Another reason a sale makes sense at this time is that the number of private equity firms has nearly tripled in the last twelve years at the same time the availability of “good deals” has been reduced by private equity firms buying up all the “good deals.” Some PE firms are now doing leveraged buyouts of dry cleaning chains and convenience store gas stations and dog treat companies, which tells you pretty much everything you need to know about the current state of “deal flow.”
Putting CNN for sale would get everyone’s attention and attract a slew of bidders, not because it’s perceived as (or is) a diamond in the rough, but rather because it’s a well-recognized brand that throws off enough cash to make its debt payments, on time and in full. Investors in PE firms, especially institutional investors, like the comfort of investing in established brands that pay their interest coupons, year in and year out.
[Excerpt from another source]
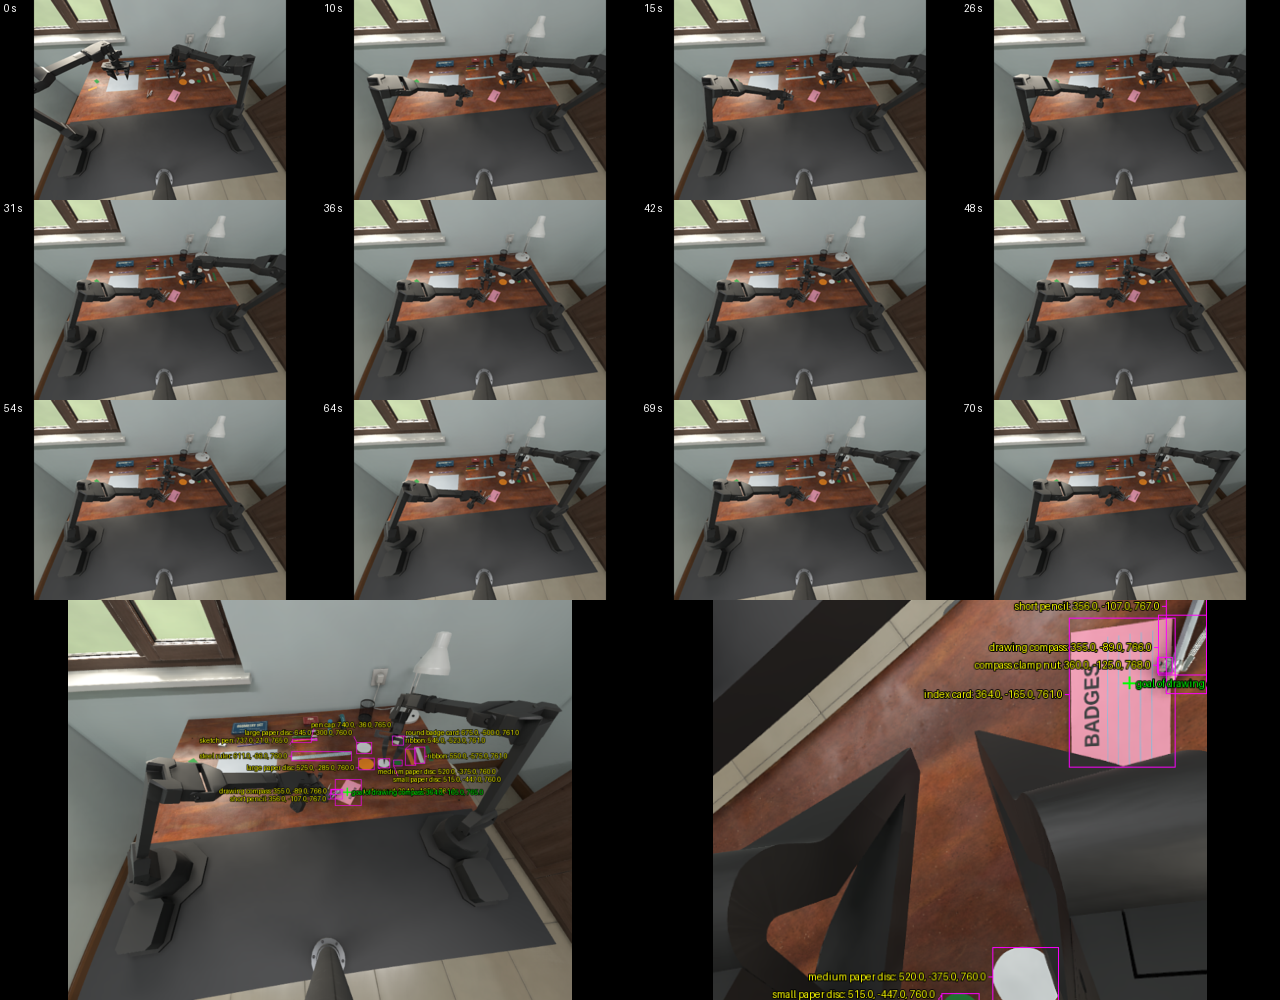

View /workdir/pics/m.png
Smart PE firms look at CNN’s 4000 employees and presume that 2500 high-performing or better employees would produce a better product. Plenty of revenue and plenty of fat to be trimmed is a PE firm’s idea of winning the lottery.
Because it’s CNN, because PE firms are sitting on huge amounts of “dry powder” (uninvested investor money), because there are now three times as many PE firms as there were 10 years ago and because the number of high-profile, debt-paying deals is so few, the likelihood of a bidding war is much more likely than it might otherwise be.
Whatever else he might be, Mr. Zaslav is smart. A sale of CNN divests an under-performing asset, helps focus the parent company on its core businesses, immediately (and dramatically) improves the parent company’s balance sheet, almost certainly (and dramatically) boosts the company’s stock price and makes the case for an increase in Mr. Zaslav’s already generous compensation much easier to prosecute.
Looked at that way, from Mr. Zaslav’s point of view, last things first.